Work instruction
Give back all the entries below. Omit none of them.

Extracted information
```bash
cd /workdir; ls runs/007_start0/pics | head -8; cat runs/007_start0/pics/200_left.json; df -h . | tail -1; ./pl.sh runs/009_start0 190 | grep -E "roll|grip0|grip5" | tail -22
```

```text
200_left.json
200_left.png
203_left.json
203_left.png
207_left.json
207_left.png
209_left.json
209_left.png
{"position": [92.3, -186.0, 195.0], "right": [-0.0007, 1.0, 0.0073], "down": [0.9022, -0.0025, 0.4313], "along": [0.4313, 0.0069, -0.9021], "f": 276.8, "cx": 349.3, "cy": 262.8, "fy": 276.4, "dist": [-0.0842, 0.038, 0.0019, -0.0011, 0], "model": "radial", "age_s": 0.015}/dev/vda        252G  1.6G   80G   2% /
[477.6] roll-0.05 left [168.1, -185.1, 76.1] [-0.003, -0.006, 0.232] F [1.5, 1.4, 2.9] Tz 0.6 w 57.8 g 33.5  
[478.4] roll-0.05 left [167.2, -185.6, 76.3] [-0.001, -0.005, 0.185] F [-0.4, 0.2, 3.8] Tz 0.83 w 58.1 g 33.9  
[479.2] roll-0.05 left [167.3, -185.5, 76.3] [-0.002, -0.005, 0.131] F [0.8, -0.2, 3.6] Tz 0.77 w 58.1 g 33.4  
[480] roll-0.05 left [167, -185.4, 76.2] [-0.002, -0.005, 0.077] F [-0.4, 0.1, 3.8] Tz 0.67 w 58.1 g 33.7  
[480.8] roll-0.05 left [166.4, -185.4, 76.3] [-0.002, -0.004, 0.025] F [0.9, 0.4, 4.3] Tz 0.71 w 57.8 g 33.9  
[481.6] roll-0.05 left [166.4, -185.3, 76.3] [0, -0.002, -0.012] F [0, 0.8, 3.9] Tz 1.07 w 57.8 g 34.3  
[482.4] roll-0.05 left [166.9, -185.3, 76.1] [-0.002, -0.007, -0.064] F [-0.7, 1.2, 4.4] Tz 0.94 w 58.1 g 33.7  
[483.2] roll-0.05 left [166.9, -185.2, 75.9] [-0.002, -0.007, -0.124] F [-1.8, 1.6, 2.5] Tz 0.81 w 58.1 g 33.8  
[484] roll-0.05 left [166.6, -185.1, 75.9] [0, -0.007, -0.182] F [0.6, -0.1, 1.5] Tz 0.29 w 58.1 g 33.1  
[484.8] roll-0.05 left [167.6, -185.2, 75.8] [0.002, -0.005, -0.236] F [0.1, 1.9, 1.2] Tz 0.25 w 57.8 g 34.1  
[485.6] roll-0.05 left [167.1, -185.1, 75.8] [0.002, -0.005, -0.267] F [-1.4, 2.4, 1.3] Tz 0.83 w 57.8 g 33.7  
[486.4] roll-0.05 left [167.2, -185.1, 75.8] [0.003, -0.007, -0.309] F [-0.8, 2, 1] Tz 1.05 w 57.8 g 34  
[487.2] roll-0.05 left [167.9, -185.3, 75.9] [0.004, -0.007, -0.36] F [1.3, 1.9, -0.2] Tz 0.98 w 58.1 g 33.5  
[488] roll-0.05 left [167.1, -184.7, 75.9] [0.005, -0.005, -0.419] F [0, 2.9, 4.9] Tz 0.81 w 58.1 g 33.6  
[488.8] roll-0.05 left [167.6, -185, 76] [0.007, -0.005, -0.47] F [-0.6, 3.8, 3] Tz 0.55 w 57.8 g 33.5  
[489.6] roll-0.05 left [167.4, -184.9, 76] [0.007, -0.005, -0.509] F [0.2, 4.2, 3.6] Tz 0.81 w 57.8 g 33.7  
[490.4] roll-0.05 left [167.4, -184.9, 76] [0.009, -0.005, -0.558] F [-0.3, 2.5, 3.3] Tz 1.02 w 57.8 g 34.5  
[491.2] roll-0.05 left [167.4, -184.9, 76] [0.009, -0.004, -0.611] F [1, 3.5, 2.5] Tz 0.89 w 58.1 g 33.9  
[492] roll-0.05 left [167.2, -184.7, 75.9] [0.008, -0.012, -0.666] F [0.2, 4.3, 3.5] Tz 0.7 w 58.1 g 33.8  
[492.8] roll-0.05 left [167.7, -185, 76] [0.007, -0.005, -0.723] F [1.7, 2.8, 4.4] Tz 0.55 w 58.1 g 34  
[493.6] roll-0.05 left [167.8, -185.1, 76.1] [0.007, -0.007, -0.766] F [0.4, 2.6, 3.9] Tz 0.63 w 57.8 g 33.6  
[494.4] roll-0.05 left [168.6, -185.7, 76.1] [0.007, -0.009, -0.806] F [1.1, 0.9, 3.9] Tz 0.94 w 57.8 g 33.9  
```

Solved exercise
```bash
cd /workdir; ls runs/007_start0/pics | head -8; cat runs/007_start0/pics/200_left.json; df -h . | tail -1; ./pl.sh runs/009_start0 190 | grep -E "roll|grip0|grip5" | tail -22
```

```text
200_left.json
200_left.png
203_left.json
203_left.png
207_left.json
207_left.png
209_left.json
209_left.png
{"position": [92.3, -186.0, 195.0], "right": [-0.0007, 1.0, 0.0073], "down": [0.9022, -0.0025, 0.4313], "along": [0.4313, 0.0069, -0.9021], "f": 276.8, "cx": 349.3, "cy": 262.8, "fy": 276.4, "dist": [-0.0842, 0.038, 0.0019, -0.0011, 0], "model": "radial", "age_s": 0.015}/dev/vda        252G  1.6G   80G   2% /
[477.6] roll-0.05 left [168.1, -185.1, 76.1] [-0.003, -0.006, 0.232] F [1.5, 1.4, 2.9] Tz 0.6 w 57.8 g 33.5  
[478.4] roll-0.05 left [167.2, -185.6, 76.3] [-0.001, -0.005, 0.185] F [-0.4, 0.2, 3.8] Tz 0.83 w 58.1 g 33.9  
[479.2] roll-0.05 left [167.3, -185.5, 76.3] [-0.002, -0.005, 0.131] F [0.8, -0.2, 3.6] Tz 0.77 w 58.1 g 33.4  
[480] roll-0.05 left [167, -185.4, 76.2] [-0.002, -0.005, 0.077] F [-0.4, 0.1, 3.8] Tz 0.67 w 58.1 g 33.7  
[480.8] roll-0.05 left [166.4, -185.4, 76.3] [-0.002, -0.004, 0.025] F [0.9, 0.4, 4.3] Tz 0.71 w 57.8 g 33.9  
[481.6] roll-0.05 left [166.4, -185.3, 76.3] [0, -0.002, -0.012] F [0, 0.8, 3.9] Tz 1.07 w 57.8 g 34.3  
[482.4] roll-0.05 left [166.9, -185.3, 76.1] [-0.002, -0.007, -0.064] F [-0.7, 1.2, 4.4] Tz 0.94 w 58.1 g 33.7  
[483.2] roll-0.05 left [166.9, -185.2, 75.9] [-0.002, -0.007, -0.124] F [-1.8, 1.6, 2.5] Tz 0.81 w 58.1 g 33.8  
[484] roll-0.05 left [166.6, -185.1, 75.9] [0, -0.007, -0.182] F [0.6, -0.1, 1.5] Tz 0.29 w 58.1 g 33.1  
[484.8] roll-0.05 left [167.6, -185.2, 75.8] [0.002, -0.005, -0.236] F [0.1, 1.9, 1.2] Tz 0.25 w 57.8 g 34.1  
[485.6] roll-0.05 left [167.1, -185.1, 75.8] [0.002, -0.005, -0.267] F [-1.4, 2.4, 1.3] Tz 0.83 w 57.8 g 33.7  
[486.4] roll-0.05 left [167.2, -185.1, 75.8] [0.003, -0.007, -0.309] F [-0.8, 2, 1] Tz 1.05 w 57.8 g 34  
[487.2] roll-0.05 left [167.9, -185.3, 75.9] [0.004, -0.007, -0.36] F [1.3, 1.9, -0.2] Tz 0.98 w 58.1 g 33.5  
[488] roll-0.05 left [167.1, -184.7, 75.9] [0.005, -0.005, -0.419] F [0, 2.9, 4.9] Tz 0.81 w 58.1 g 33.6  
[488.8] roll-0.05 left [167.6, -185, 76] [0.007, -0.005, -0.47] F [-0.6, 3.8, 3] Tz 0.55 w 57.8 g 33.5  
[489.6] roll-0.05 left [167.4, -184.9, 76] [0.007, -0.005, -0.509] F [0.2, 4.2, 3.6] Tz 0.81 w 57.8 g 33.7  
[490.4] roll-0.05 left [167.4, -184.9, 76] [0.009, -0.005, -0.558] F [-0.3, 2.5, 3.3] Tz 1.02 w 57.8 g 34.5  
[491.2] roll-0.05 left [167.4, -184.9, 76] [0.009, -0.004, -0.611] F [1, 3.5, 2.5] Tz 0.89 w 58.1 g 33.9  
[492] roll-0.05 left [167.2, -184.7, 75.9] [0.008, -0.012, -0.666] F [0.2, 4.3, 3.5] Tz 0.7 w 58.1 g 33.8  
[492.8] roll-0.05 left [167.7, -185, 76] [0.007, -0.005, -0.723] F [1.7, 2.8, 4.4] Tz 0.55 w 58.1 g 34  
[493.6] roll-0.05 left [167.8, -185.1, 76.1] [0.007, -0.007, -0.766] F [0.4, 2.6, 3.9] Tz 0.63 w 57.8 g 33.6  
[494.4] roll-0.05 left [168.6, -185.7, 76.1] [0.007, -0.009, -0.806] F [1.1, 0.9, 3.9] Tz 0.94 w 57.8 g 33.9  
```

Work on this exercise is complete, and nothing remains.